Family 5 years ago My Egg Freezing Experience
I thought very long and hard about whether or not to share our IVF story.
Honestly, I am terrified of offending women out there who are struggling to have a baby. It truly breaks my heart that every woman cannot be given this gift. But while my story may be different, I still wanted to share it. It’s my job to share. It’s also my duty as a woman to open up, be vulnerable and hopefully share to help others and lift up other women.
A few months ago I wrote about “My Scary Postpartum” diagnosis. What I didn’t share with you is what happened shortly after my discovery – I immediately began the IVF process.
To be honest, I’ve always been interested in egg freezing. I’ve written about being afraid to have kids many years ago and as my biological clock was ticking {loud}, our conversations surrounding IVF became more and more frequent. As my 35th birthday neared, and my first egg retrieval was marked on the calendar, we finally made the choice to pull the goalie and see what happened. Then we were blessed with June.
Just before June turned one, we picked back up on conversations about what the future holds for baby number two. After learning about my adenomyosis condition, placenta accreta and the fact that I just turned 37, I honestly do not know what the future holds for us. We wanted to give ourselves options when it came to potentially having another baby in the future so we decided it was time to finally pull the trigger on IVF.
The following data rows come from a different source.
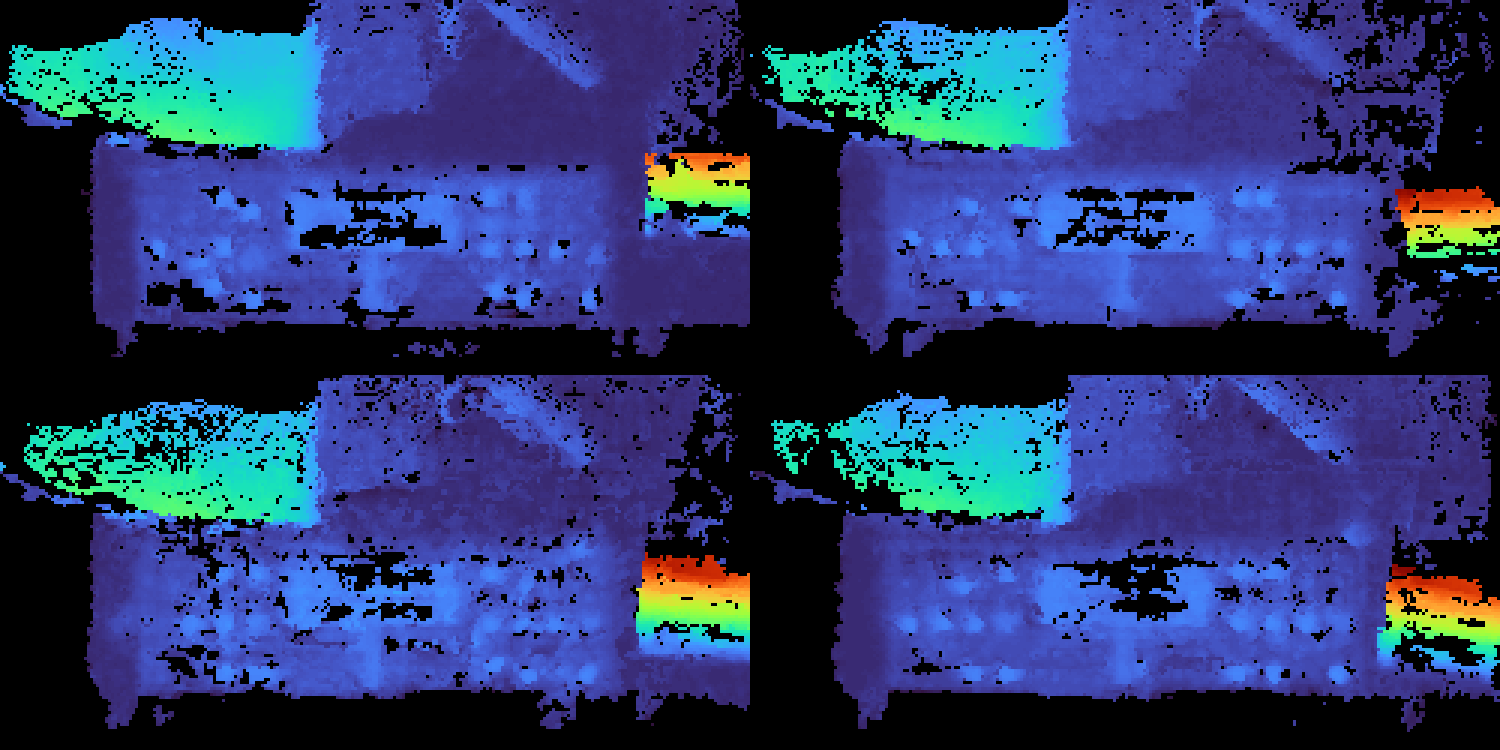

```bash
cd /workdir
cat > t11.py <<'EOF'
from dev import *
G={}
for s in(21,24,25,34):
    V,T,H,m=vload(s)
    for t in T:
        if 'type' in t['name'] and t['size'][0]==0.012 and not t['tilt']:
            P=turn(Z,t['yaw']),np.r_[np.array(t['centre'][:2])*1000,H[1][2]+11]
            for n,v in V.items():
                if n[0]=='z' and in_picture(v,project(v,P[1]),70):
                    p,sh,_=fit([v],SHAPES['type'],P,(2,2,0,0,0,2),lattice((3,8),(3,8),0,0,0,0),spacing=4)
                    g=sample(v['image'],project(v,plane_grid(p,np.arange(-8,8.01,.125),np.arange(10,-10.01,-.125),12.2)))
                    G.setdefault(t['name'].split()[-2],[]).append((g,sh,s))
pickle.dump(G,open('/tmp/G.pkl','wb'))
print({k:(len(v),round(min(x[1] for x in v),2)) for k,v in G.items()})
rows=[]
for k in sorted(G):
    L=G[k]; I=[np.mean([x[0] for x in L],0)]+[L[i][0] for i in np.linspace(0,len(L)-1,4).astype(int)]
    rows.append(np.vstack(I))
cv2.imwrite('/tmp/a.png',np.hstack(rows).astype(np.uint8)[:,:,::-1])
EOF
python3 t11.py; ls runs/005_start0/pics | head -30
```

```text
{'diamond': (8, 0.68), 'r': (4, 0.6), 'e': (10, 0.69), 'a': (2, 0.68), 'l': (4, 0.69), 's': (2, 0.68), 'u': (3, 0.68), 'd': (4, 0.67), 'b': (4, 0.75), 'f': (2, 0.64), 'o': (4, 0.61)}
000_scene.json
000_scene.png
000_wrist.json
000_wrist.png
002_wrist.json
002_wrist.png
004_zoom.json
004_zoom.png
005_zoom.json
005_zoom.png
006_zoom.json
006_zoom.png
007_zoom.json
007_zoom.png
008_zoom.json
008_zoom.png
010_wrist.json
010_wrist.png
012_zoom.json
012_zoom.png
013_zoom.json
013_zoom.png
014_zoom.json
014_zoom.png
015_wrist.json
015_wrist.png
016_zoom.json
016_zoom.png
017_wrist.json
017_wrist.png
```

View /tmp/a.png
Every woman’s experience is wildly different. I’ve spoken with dozens of women, some who struggled greatly with IVF and others who found it to be less invasive. I think what made our process feel a little “easier” in comparison to most was that I was faced with horrific postpartum aches, pains and mental strains. I rarely share it, but while the first year of June’s life brought me some of the happiest times in my life, I was also delivered with so many hardships when it came to my body. Going through IVF, for me, also allowed by body to weirdly feel balanced hormonally because of my hormone imbalance. For the first time in a very long time I actually felt like my mood was stable. While I was aching and cramping and the shots hurt, it felt easier in comparison to the war that my body had been through postpartum.
It’s hard not to compare. I admit that I’ve looked at other women’s pregnancy and postpartum experiences and wondered “How was it so easy for her?” when it was so hard for me. It made me feel weak, lesser than and sad. I truly hope and pray that for whoever is reading this {yes you} and feeling like my IVF journey was an “easy” one that you aren’t playing that game. Every person’s journey is so wildly different. And while my IVF shots and procedure may have been paved an easy road, my family planning is not.
Will I ever carry another baby?
I don’t have that answer. I don’t know that I will physically be able to. I don’t know if I would want to risk my life for a chance at delivering another baby and put June in risk of losing her mother. These are questions we ask ourselves.
After my egg retrieval I was able to connect with my former OBGYN {who I love} who put me on a birth control that is specific for people with adenomyosis. I’ve since been feeling like my “old self again” and truly feel the world of a difference better.
Whatever your experience is and wherever you are in your journey, I want to send you all of my light and virtual love. This process isn’t easy for anyone, but it is definitely harder for some. I truly hope this video will help just one person, if anyone.